Depuis le 5 mai Julia et moi sortons ensemble. Je ne sais pas exactement ce que cela veut dire, d'ailleurs nous n'en avons pas discuté entre nous, je lui ai demandé si elle voulait sortir avec moi, elle a remarqué que c'était un peu enfantin (je pense qu'elle parlait de l'expression) puis indiqué que la réponse était oui. On n'a pas défini notre nouvelle relation, cela s'est fait naturellement, par une série de changements : se voir tous les jours, s'embrasser souvent, dormir dans le même lit

... après nos stages en entreprise pour valider notre licence nous décidons de nous rendre à P Julia emprunte la Punto bleue de sa maman le chant des grillons j'ai mal au ventre, aux yeux, à la mâchoire à force de sangloter elle ne supporte pas la chaleur, elle restera la première journée sous la tente je la présente aux membres de ma famille avec beaucoup de fierté nous partons un matin sur le bateau de mon oncle Fred, l'odeur du moteur l’insupporte, elle fronce les sourcils et garde son châle sur le nez, explique à quel point elle a préféré la nuit qu'elle a passé en voilier sur le Lac de Genève il fait trop chaud, la plage est bondée, sa serviette ne doit pas recevoir de sable sur le trajet en revenant de C elle me parle de problèmes de santé, de ses ex, elle avait un job qui lui permettait de payer ses visites à Paris le week-end, un jour il lui a laissé prendre son flingue... (Stan avait écrit le générique de fin sur des feuilles qu'il avait scotchées sur la toile de l'une des tentes de la pinède et filmées en descendant lentement le caméscope, sur le thème des Sept Mercenaires d'Elmer Bernstein.)* ... elle pleure parfois mais ne rit jamais ses expériences en boite de nuit de même sous la tente, il faut balayer le sable, il ne faut pas de sable nous sortons ensemble depuis trois mois sans avoir jamais sur le trajet du retour la Punto chauffe, on doit s'arrêter toutes les heures plus tard en arrivant en Ardèche elle remarque la sécheresse, la compare au vert des Glénates de son enfance... (*L'enfant plongeait dans les vagues et nageait entre deux eaux, parfois en frôlant le sable, au fond l'eau était calme, les sons étouffés rythmés par ses brasses.) ... quand elle évoque ses grands-parents paternels elle est toujours au bord des larmes, elle explique que sa grand-mère est une vraie grand-mère elle...

Je dis au revoir à ses parents en sortant de l’appartement de la rue Saint-Didier. Sur le palier je la prends dans mes bras, nous nous embrassons, comme d'habitude, je cherche sa langue avec la mienne, mais elle me repousse, elle sert les dents, je lui demande pourquoi, elle me dit qu'elle ne veut plus de bisous comme ça, qu'elle n'aime pas ça finalement. Ou alors, me chuchote-t-elle, dans certaine circonstance.

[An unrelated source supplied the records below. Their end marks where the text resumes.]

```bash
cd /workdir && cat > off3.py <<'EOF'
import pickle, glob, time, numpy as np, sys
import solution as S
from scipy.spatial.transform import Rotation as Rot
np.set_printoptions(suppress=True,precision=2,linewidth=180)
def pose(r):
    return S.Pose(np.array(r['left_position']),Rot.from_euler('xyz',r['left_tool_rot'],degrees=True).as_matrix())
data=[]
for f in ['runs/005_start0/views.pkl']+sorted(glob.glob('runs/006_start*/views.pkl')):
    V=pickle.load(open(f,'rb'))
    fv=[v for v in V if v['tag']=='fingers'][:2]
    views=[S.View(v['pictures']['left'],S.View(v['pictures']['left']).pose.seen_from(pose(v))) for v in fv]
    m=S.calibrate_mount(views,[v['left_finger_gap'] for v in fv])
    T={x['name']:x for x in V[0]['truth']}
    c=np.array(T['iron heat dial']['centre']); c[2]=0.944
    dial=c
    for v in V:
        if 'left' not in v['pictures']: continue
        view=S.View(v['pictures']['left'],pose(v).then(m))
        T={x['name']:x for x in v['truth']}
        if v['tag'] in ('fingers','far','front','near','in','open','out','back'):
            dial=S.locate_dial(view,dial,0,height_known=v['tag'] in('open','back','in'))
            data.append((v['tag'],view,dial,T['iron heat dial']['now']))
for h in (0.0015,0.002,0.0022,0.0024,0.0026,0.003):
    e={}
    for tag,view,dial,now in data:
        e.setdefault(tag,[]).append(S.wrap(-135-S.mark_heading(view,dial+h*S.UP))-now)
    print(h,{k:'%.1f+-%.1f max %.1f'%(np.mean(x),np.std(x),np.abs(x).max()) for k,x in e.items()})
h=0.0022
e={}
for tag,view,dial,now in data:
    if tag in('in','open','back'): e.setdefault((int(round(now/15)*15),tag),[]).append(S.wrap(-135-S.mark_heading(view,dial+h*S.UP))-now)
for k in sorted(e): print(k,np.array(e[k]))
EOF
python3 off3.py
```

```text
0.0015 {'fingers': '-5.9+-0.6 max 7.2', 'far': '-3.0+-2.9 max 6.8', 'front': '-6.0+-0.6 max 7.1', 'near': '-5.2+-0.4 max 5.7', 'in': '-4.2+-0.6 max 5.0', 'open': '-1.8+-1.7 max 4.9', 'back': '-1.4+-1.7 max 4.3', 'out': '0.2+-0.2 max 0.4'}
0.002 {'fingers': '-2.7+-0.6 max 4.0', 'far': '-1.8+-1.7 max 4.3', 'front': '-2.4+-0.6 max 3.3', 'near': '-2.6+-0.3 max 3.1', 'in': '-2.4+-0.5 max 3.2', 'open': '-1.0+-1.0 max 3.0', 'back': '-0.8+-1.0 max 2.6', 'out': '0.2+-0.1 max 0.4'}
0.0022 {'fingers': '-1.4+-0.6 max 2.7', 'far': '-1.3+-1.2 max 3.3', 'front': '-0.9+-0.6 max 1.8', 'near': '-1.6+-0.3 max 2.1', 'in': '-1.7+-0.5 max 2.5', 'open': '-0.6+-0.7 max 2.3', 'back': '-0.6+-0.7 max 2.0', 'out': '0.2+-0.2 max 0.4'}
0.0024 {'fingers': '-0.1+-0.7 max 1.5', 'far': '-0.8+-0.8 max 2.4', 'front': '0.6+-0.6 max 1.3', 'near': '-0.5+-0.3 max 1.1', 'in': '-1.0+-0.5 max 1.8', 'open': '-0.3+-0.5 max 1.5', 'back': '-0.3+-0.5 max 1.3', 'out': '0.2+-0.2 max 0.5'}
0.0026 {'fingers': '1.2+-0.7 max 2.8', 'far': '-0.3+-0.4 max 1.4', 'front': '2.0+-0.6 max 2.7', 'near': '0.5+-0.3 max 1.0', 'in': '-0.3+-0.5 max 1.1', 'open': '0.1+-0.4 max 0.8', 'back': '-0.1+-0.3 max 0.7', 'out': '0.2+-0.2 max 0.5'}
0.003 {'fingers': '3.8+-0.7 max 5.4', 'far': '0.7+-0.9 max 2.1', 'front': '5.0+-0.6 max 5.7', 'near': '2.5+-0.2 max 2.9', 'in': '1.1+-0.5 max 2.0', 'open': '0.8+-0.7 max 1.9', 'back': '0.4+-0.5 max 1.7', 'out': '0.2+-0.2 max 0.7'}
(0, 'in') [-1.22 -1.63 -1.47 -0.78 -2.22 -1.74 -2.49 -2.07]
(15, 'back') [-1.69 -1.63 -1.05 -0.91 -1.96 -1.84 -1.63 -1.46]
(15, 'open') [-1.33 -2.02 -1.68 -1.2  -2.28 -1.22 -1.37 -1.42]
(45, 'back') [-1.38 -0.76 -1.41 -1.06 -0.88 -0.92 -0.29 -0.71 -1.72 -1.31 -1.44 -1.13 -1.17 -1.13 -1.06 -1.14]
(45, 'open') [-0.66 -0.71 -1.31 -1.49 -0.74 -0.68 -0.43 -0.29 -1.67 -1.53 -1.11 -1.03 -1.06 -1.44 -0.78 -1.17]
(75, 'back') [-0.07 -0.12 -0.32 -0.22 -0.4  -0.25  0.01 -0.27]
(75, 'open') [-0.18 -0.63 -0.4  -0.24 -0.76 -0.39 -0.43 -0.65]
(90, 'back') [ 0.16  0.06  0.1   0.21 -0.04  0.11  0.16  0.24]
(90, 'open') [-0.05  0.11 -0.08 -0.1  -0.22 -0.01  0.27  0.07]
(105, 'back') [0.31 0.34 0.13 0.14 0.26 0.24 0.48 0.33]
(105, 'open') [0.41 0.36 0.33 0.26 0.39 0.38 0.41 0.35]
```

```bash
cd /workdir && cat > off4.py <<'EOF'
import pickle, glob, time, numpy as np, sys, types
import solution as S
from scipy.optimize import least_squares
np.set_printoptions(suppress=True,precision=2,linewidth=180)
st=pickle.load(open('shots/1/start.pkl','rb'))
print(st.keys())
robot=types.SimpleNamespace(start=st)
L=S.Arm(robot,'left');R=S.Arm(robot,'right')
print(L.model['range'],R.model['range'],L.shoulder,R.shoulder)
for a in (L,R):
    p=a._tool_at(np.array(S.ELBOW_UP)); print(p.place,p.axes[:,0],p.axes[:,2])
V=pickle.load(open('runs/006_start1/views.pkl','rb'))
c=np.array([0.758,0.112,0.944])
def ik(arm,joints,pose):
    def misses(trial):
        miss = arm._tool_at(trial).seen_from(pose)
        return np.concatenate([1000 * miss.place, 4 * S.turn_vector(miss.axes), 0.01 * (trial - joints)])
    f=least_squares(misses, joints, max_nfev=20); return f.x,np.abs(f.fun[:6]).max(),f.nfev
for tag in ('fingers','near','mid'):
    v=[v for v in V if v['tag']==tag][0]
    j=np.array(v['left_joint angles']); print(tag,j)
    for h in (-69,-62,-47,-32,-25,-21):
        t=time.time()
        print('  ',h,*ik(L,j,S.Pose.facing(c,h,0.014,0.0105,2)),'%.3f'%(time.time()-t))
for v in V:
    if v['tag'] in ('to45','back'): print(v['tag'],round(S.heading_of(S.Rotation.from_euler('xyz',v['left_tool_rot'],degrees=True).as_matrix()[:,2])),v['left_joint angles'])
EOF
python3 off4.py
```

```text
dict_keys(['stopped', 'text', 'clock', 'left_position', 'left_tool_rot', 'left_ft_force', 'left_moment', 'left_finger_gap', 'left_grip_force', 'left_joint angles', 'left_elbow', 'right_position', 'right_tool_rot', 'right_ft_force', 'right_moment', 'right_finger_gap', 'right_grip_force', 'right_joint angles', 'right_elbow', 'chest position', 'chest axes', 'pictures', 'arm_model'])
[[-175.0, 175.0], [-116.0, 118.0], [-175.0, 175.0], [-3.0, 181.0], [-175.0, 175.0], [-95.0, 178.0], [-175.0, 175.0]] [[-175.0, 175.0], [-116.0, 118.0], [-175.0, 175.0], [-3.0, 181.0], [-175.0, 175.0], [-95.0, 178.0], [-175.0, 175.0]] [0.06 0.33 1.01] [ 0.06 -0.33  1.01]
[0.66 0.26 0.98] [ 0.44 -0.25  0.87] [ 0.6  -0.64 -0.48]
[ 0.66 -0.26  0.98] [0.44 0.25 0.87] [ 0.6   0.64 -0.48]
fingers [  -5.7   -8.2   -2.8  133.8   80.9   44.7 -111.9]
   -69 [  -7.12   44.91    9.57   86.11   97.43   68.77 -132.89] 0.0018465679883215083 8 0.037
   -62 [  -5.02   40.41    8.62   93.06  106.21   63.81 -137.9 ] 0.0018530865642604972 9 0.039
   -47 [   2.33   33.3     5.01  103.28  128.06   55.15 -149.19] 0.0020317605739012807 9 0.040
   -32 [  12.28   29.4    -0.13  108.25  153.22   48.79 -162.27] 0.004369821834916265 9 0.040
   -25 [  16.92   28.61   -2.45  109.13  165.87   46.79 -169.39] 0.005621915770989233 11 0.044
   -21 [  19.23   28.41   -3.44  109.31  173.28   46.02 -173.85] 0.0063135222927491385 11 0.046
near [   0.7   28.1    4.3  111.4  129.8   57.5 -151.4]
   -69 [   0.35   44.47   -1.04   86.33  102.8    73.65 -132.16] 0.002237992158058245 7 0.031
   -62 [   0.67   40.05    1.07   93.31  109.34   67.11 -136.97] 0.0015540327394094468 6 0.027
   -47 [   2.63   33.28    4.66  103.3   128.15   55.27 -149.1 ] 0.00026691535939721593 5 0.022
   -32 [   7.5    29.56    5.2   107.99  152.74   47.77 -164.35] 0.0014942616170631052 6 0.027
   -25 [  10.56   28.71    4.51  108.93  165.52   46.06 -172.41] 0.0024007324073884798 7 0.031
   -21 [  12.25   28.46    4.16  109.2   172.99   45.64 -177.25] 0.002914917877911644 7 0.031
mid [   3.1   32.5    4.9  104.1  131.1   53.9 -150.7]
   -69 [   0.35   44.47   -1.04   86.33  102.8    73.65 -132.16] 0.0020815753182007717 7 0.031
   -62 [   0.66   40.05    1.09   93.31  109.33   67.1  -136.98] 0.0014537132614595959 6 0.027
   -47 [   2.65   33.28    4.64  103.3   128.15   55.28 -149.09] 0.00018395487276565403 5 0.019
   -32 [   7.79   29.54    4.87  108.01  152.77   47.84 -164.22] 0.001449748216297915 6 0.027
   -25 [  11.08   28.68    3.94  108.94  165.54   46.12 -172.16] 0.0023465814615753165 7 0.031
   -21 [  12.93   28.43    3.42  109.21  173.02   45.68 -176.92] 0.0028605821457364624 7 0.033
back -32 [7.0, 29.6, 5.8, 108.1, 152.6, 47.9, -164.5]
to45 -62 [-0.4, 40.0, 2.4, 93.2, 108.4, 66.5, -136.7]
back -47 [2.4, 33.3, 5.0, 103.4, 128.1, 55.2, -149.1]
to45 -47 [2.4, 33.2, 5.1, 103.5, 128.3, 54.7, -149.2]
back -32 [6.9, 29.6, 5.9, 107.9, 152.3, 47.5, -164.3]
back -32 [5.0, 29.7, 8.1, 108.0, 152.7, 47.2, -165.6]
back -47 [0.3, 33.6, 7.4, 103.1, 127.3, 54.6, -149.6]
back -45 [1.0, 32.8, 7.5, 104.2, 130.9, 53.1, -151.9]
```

L'enfant respirait le parfum de P. C'était un mélange de laurier et de mimosas, de résine de pin, de sel de mer. En arrivant à P il n'allait pas tout de suite jouer avec ses cousines ou raconter son année scolaire à ses oncles et tantes. Il préférait aller ramasser des pignons de pins dans la pinède. Ils lui couvraient les doigts et les joues d'une teinte brune. Il en collectait une poignée puis s'installait sur le petit escalier, et avec une pierre il les cassait et les mangeait. Le son de la pierre brisant la coquille, parfois il fallait s'y prendre à deux ou trois reprises en ne tapant pas trop fort pour ne pas écraser la petite amande tac - tac - clac ! était aussi le rythme de P, les échos de la pinède.